The day of the funeral, Bob Johnson, the executive editor of Jet, had gotten in the church and he beckoned for me and said, Here's a spot right here. It was a wonderful spot. It was then a matter of photographing what was going on. It was so dramatic; everywhere you turned the camera—Daddy King, Vice President Humphrey, Nixon, Jackie Kennedy, Bobby Kennedy, Thurgood Marshall, Dr. Ralph Bunche reading the program with a magnifying glass. I considered myself fortunate to be there documenting everything. If I wasn't there I knew I would be somewhere crying.
We had made arrangements with AP [the Associated Press] that they would process the black-and-white film immediately after the service and put it on the wire. Later I found out which shot they sent out (Taped interview, New York, 1986).
Sleet's career also encompassed the great period of African independence, when in the 1950s autonomous nations emerged from former colonies. His first experience in "pack" journalism abroad came on Vice President Richard Nixon's 1957 trip through Africa, where Sleet photographed in Liberia, Libya, and the Sudan. It was on this trip he photographed Kwame Nkrumah at the moment of Ghana's independence. The results of the trip gained Sleet an Overseas Press Club citation in 1957.
Sleet's long career as a photojournalist took him all over the United States and Africa; he also visited and photographed on assignment in South America, Russia, the West Indies, and Europe. Though photo essays and portrait profiles made up the majority of his output, he also photographed the children who tagged alongside him as he worked. To Sleet, the father of three grown children, these personal portraits were the most rewarding.

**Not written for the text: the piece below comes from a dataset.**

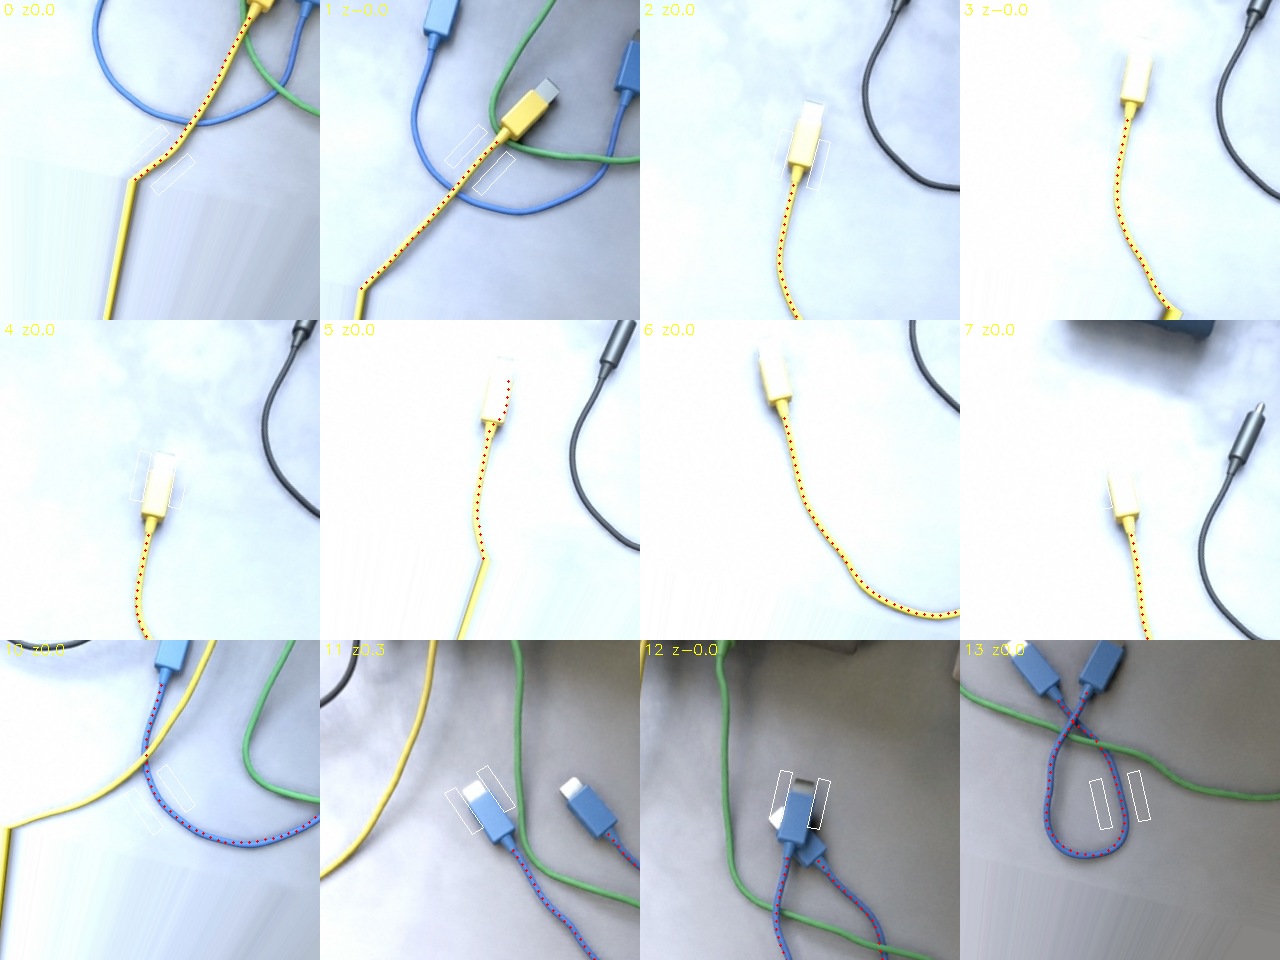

In addition to winning a Pulitzer Prize in feature photography and a citation for excellence from the Overseas Press Club of America, Sleet received awards from the National Urban League (1969) and the National Association of Black Journalists (1978). Over the years, his work has appeared in several group exhibitions at museums, including the Studio Museum in Harlem and the Metropolitan Museum of Art. In 1970 solo exhibitions were held at the City Art Museum of St. Louis and the Detroit Public Library. A retrospective exhibition organized by the New York Public Library in 1986 toured nationally for three years. Sleet had just returned from an assignment for Ebony at the 1996 Atlanta Olympics when he died on September 30, 1996.
See also King, Martin Luther, Jr.; Photography, U.S.
Bibliography
"Image Maker: The Artistry of Moneta Sleet, Jr." Ebony 42 (January 1987): 66–74.
Moneta Sleet, Jr.: Pulitzer Prize Photojournalist. New York, 1986. New York Public Library exhibit brochure.
Saunders, Doris E. Special Moments in African-American History: 1955–1996: The Photographs of Moneta Sleet, Jr., Ebony Magazine's Pulitzer Prize Winner. New York: St. Martin's Press, 1998.